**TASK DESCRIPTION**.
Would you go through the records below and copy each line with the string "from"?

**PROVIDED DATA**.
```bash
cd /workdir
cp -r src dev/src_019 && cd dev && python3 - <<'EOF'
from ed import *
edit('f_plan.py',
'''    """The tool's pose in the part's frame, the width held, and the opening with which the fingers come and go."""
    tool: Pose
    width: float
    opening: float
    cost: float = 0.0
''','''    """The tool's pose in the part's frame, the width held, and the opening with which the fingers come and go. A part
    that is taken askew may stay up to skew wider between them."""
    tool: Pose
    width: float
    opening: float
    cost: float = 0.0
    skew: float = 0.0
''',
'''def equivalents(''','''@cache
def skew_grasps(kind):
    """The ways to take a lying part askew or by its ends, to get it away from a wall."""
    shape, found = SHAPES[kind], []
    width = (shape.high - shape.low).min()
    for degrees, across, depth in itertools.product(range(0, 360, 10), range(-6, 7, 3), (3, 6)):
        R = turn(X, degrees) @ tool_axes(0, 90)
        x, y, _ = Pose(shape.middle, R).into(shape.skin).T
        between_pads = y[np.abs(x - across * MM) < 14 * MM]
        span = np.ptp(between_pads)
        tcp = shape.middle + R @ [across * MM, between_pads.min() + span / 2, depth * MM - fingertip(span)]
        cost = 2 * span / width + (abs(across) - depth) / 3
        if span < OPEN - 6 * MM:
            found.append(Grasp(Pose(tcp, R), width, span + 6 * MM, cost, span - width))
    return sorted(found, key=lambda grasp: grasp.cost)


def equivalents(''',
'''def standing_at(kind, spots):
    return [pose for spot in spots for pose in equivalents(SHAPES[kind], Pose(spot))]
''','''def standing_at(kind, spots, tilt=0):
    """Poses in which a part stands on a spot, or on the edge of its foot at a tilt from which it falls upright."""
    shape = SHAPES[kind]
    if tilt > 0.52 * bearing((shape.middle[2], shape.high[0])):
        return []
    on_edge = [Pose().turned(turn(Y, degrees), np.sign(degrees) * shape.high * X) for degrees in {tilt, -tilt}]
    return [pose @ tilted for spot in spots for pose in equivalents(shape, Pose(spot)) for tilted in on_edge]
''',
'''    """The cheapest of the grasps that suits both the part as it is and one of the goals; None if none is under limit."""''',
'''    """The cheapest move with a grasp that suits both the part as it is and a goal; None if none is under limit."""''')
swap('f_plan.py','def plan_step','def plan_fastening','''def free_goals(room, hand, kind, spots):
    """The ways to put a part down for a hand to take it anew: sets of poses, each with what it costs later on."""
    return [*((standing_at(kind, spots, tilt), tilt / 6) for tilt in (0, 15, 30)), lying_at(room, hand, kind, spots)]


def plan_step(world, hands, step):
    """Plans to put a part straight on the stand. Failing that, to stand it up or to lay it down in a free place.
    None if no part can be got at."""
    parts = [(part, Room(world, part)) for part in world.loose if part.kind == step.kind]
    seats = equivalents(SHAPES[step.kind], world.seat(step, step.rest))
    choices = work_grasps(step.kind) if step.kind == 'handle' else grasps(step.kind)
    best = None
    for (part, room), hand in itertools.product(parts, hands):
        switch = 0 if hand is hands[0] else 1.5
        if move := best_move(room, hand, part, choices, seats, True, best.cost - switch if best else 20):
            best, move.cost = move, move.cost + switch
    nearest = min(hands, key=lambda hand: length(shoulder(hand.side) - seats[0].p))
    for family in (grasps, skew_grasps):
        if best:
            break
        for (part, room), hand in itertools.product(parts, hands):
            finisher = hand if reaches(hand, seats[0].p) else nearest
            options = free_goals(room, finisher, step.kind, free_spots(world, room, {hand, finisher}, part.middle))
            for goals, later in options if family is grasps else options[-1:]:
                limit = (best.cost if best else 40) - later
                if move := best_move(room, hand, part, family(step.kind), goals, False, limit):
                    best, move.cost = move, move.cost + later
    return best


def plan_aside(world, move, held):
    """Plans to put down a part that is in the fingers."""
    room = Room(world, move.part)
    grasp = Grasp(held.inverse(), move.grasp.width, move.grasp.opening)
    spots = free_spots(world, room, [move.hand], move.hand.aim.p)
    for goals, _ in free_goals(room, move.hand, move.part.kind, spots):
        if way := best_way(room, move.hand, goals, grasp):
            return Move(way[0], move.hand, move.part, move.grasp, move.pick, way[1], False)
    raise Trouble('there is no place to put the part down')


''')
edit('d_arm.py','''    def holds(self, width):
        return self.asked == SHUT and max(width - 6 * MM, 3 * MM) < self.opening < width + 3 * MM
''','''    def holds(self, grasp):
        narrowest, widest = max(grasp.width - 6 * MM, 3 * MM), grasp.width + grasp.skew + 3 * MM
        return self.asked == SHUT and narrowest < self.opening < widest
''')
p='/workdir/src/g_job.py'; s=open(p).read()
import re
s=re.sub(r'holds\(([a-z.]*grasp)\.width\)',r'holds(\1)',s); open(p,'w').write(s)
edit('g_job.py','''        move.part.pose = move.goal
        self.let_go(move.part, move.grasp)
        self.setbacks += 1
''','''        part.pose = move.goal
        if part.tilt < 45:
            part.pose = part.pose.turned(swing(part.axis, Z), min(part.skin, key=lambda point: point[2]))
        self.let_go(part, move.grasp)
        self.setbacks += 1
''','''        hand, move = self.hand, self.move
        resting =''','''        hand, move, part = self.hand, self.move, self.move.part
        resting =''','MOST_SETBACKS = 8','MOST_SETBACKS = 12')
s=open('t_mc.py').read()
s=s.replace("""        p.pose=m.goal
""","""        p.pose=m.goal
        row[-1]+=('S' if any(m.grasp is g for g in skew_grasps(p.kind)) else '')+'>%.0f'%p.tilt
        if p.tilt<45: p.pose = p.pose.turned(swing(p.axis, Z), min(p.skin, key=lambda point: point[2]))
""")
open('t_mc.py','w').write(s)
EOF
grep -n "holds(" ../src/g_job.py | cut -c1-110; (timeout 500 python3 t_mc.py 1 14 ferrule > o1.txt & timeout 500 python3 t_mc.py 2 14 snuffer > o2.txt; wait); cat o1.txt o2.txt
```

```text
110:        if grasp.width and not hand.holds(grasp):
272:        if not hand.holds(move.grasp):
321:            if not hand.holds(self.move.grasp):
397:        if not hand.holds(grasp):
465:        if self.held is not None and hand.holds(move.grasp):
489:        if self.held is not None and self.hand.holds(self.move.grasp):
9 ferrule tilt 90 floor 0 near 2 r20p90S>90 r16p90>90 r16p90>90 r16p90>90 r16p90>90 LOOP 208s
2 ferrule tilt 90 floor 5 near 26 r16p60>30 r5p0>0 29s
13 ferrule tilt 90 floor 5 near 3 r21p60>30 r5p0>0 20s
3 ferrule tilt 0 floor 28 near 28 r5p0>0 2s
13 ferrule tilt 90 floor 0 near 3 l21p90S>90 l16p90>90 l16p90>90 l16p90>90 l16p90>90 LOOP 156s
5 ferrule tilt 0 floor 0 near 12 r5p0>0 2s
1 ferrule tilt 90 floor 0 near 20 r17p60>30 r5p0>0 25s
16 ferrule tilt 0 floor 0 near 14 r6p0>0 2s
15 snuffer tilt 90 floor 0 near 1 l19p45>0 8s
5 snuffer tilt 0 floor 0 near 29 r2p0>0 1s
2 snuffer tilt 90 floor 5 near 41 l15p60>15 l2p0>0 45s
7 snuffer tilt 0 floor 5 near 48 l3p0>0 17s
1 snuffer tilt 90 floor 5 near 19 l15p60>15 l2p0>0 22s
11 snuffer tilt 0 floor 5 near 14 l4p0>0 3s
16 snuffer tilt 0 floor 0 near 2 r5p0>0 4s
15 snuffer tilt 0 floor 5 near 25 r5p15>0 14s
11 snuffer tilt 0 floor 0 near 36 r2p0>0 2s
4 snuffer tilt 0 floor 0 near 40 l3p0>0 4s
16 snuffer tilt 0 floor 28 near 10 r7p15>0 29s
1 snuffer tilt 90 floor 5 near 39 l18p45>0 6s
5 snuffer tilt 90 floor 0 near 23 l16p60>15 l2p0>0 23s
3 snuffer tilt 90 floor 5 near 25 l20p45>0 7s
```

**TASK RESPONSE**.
from ed import *
    """The ways to take a lying part askew or by its ends, to get it away from a wall."""
    """Poses in which a part stands on a spot, or on the edge of its foot at a tilt from which it falls upright."""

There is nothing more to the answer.